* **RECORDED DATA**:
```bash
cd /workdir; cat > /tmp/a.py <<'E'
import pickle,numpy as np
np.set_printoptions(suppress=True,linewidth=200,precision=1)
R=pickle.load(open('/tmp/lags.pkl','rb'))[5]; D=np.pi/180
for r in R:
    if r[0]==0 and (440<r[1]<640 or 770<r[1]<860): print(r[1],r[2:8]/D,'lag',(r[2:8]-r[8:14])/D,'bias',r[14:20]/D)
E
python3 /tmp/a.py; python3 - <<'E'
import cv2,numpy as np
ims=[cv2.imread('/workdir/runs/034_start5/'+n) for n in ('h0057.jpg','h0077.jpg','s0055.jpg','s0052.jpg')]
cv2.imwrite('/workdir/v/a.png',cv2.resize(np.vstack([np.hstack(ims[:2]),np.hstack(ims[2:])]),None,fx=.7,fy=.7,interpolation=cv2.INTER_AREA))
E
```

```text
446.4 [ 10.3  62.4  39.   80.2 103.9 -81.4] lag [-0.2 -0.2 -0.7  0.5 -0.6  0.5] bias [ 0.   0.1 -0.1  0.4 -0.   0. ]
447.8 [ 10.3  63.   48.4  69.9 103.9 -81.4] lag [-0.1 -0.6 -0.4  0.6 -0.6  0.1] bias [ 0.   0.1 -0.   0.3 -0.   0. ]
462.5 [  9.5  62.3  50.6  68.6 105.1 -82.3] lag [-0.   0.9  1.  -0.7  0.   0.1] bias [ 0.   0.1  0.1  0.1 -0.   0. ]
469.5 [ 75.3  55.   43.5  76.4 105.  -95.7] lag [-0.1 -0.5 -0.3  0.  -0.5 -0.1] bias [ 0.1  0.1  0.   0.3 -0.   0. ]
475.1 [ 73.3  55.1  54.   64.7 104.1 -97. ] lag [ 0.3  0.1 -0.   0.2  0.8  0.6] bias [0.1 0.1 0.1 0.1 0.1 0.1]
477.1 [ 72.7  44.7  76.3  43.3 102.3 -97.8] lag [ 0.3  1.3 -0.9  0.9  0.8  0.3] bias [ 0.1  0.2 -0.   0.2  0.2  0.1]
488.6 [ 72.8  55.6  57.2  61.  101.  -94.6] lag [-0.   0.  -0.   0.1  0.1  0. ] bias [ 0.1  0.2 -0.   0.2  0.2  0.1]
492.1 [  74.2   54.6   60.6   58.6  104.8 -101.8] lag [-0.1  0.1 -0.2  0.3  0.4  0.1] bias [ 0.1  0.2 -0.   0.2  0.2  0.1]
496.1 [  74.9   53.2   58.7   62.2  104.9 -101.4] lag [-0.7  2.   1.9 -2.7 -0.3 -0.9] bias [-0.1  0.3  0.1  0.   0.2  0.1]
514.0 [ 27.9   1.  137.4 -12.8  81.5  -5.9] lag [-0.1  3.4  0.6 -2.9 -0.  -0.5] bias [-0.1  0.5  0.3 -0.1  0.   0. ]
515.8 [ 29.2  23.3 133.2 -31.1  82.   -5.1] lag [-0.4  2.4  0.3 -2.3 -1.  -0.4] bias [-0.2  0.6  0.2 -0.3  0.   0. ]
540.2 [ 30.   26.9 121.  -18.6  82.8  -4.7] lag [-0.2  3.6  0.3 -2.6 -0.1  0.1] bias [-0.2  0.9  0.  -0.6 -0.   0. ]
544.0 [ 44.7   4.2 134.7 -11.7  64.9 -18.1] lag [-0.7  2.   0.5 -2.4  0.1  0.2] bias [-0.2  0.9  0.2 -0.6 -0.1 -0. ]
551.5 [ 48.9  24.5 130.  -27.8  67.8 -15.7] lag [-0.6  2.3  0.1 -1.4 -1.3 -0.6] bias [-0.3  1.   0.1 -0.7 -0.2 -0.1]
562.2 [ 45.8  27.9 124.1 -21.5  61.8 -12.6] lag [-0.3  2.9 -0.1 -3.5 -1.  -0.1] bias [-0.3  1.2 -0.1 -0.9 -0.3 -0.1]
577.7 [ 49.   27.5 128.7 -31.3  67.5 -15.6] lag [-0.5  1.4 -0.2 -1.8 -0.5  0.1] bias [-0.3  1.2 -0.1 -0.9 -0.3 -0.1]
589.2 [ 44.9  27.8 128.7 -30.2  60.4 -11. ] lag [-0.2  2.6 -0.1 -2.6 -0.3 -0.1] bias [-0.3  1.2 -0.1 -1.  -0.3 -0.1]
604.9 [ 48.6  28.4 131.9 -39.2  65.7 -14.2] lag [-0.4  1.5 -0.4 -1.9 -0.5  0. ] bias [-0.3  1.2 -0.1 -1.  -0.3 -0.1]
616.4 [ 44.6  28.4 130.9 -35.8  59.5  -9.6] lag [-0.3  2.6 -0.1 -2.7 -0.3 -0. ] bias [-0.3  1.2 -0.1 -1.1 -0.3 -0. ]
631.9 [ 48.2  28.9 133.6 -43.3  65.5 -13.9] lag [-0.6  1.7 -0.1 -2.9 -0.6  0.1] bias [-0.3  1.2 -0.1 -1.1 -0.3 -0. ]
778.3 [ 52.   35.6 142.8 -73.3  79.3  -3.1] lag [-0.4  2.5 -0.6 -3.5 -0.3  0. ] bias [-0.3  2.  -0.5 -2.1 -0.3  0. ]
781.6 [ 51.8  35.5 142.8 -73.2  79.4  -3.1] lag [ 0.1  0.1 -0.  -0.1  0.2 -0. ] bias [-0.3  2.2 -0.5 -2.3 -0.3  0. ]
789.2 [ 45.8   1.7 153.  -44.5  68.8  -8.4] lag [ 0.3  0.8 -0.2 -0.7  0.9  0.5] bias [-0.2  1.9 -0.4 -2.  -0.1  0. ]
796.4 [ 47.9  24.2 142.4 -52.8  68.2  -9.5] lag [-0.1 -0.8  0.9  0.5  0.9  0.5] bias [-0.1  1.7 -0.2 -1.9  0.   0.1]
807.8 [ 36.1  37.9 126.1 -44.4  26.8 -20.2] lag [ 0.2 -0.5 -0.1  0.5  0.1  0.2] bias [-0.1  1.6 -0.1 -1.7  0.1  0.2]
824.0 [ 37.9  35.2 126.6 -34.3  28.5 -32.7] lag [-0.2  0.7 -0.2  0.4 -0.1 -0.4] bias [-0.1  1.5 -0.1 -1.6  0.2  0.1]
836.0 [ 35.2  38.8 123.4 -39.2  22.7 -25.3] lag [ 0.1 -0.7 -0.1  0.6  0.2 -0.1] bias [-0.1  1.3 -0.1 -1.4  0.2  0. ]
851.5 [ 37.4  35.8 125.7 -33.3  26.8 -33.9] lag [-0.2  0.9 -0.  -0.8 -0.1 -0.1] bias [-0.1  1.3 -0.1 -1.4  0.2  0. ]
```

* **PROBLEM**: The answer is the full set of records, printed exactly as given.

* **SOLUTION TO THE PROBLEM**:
```bash
cd /workdir; cat > /tmp/a.py <<'E'
import pickle,numpy as np
np.set_printoptions(suppress=True,linewidth=200,precision=1)
R=pickle.load(open('/tmp/lags.pkl','rb'))[5]; D=np.pi/180
for r in R:
    if r[0]==0 and (440<r[1]<640 or 770<r[1]<860): print(r[1],r[2:8]/D,'lag',(r[2:8]-r[8:14])/D,'bias',r[14:20]/D)
E
python3 /tmp/a.py; python3 - <<'E'
import cv2,numpy as np
ims=[cv2.imread('/workdir/runs/034_start5/'+n) for n in ('h0057.jpg','h0077.jpg','s0055.jpg','s0052.jpg')]
cv2.imwrite('/workdir/v/a.png',cv2.resize(np.vstack([np.hstack(ims[:2]),np.hstack(ims[2:])]),None,fx=.7,fy=.7,interpolation=cv2.INTER_AREA))
E
```

```text
446.4 [ 10.3  62.4  39.   80.2 103.9 -81.4] lag [-0.2 -0.2 -0.7  0.5 -0.6  0.5] bias [ 0.   0.1 -0.1  0.4 -0.   0. ]
447.8 [ 10.3  63.   48.4  69.9 103.9 -81.4] lag [-0.1 -0.6 -0.4  0.6 -0.6  0.1] bias [ 0.   0.1 -0.   0.3 -0.   0. ]
462.5 [  9.5  62.3  50.6  68.6 105.1 -82.3] lag [-0.   0.9  1.  -0.7  0.   0.1] bias [ 0.   0.1  0.1  0.1 -0.   0. ]
469.5 [ 75.3  55.   43.5  76.4 105.  -95.7] lag [-0.1 -0.5 -0.3  0.  -0.5 -0.1] bias [ 0.1  0.1  0.   0.3 -0.   0. ]
475.1 [ 73.3  55.1  54.   64.7 104.1 -97. ] lag [ 0.3  0.1 -0.   0.2  0.8  0.6] bias [0.1 0.1 0.1 0.1 0.1 0.1]
477.1 [ 72.7  44.7  76.3  43.3 102.3 -97.8] lag [ 0.3  1.3 -0.9  0.9  0.8  0.3] bias [ 0.1  0.2 -0.   0.2  0.2  0.1]
488.6 [ 72.8  55.6  57.2  61.  101.  -94.6] lag [-0.   0.  -0.   0.1  0.1  0. ] bias [ 0.1  0.2 -0.   0.2  0.2  0.1]
492.1 [  74.2   54.6   60.6   58.6  104.8 -101.8] lag [-0.1  0.1 -0.2  0.3  0.4  0.1] bias [ 0.1  0.2 -0.   0.2  0.2  0.1]
496.1 [  74.9   53.2   58.7   62.2  104.9 -101.4] lag [-0.7  2.   1.9 -2.7 -0.3 -0.9] bias [-0.1  0.3  0.1  0.   0.2  0.1]
514.0 [ 27.9   1.  137.4 -12.8  81.5  -5.9] lag [-0.1  3.4  0.6 -2.9 -0.  -0.5] bias [-0.1  0.5  0.3 -0.1  0.   0. ]
515.8 [ 29.2  23.3 133.2 -31.1  82.   -5.1] lag [-0.4  2.4  0.3 -2.3 -1.  -0.4] bias [-0.2  0.6  0.2 -0.3  0.   0. ]
540.2 [ 30.   26.9 121.  -18.6  82.8  -4.7] lag [-0.2  3.6  0.3 -2.6 -0.1  0.1] bias [-0.2  0.9  0.  -0.6 -0.   0. ]
544.0 [ 44.7   4.2 134.7 -11.7  64.9 -18.1] lag [-0.7  2.   0.5 -2.4  0.1  0.2] bias [-0.2  0.9  0.2 -0.6 -0.1 -0. ]
551.5 [ 48.9  24.5 130.  -27.8  67.8 -15.7] lag [-0.6  2.3  0.1 -1.4 -1.3 -0.6] bias [-0.3  1.   0.1 -0.7 -0.2 -0.1]
562.2 [ 45.8  27.9 124.1 -21.5  61.8 -12.6] lag [-0.3  2.9 -0.1 -3.5 -1.  -0.1] bias [-0.3  1.2 -0.1 -0.9 -0.3 -0.1]
577.7 [ 49.   27.5 128.7 -31.3  67.5 -15.6] lag [-0.5  1.4 -0.2 -1.8 -0.5  0.1] bias [-0.3  1.2 -0.1 -0.9 -0.3 -0.1]
589.2 [ 44.9  27.8 128.7 -30.2  60.4 -11. ] lag [-0.2  2.6 -0.1 -2.6 -0.3 -0.1] bias [-0.3  1.2 -0.1 -1.  -0.3 -0.1]
604.9 [ 48.6  28.4 131.9 -39.2  65.7 -14.2] lag [-0.4  1.5 -0.4 -1.9 -0.5  0. ] bias [-0.3  1.2 -0.1 -1.  -0.3 -0.1]
616.4 [ 44.6  28.4 130.9 -35.8  59.5  -9.6] lag [-0.3  2.6 -0.1 -2.7 -0.3 -0. ] bias [-0.3  1.2 -0.1 -1.1 -0.3 -0. ]
631.9 [ 48.2  28.9 133.6 -43.3  65.5 -13.9] lag [-0.6  1.7 -0.1 -2.9 -0.6  0.1] bias [-0.3  1.2 -0.1 -1.1 -0.3 -0. ]
778.3 [ 52.   35.6 142.8 -73.3  79.3  -3.1] lag [-0.4  2.5 -0.6 -3.5 -0.3  0. ] bias [-0.3  2.  -0.5 -2.1 -0.3  0. ]
781.6 [ 51.8  35.5 142.8 -73.2  79.4  -3.1] lag [ 0.1  0.1 -0.  -0.1  0.2 -0. ] bias [-0.3  2.2 -0.5 -2.3 -0.3  0. ]
789.2 [ 45.8   1.7 153.  -44.5  68.8  -8.4] lag [ 0.3  0.8 -0.2 -0.7  0.9  0.5] bias [-0.2  1.9 -0.4 -2.  -0.1  0. ]
796.4 [ 47.9  24.2 142.4 -52.8  68.2  -9.5] lag [-0.1 -0.8  0.9  0.5  0.9  0.5] bias [-0.1  1.7 -0.2 -1.9  0.   0.1]
807.8 [ 36.1  37.9 126.1 -44.4  26.8 -20.2] lag [ 0.2 -0.5 -0.1  0.5  0.1  0.2] bias [-0.1  1.6 -0.1 -1.7  0.1  0.2]
824.0 [ 37.9  35.2 126.6 -34.3  28.5 -32.7] lag [-0.2  0.7 -0.2  0.4 -0.1 -0.4] bias [-0.1  1.5 -0.1 -1.6  0.2  0.1]
836.0 [ 35.2  38.8 123.4 -39.2  22.7 -25.3] lag [ 0.1 -0.7 -0.1  0.6  0.2 -0.1] bias [-0.1  1.3 -0.1 -1.4  0.2  0. ]
851.5 [ 37.4  35.8 125.7 -33.3  26.8 -33.9] lag [-0.2  0.9 -0.  -0.8 -0.1 -0.1] bias [-0.1  1.3 -0.1 -1.4  0.2  0. ]
```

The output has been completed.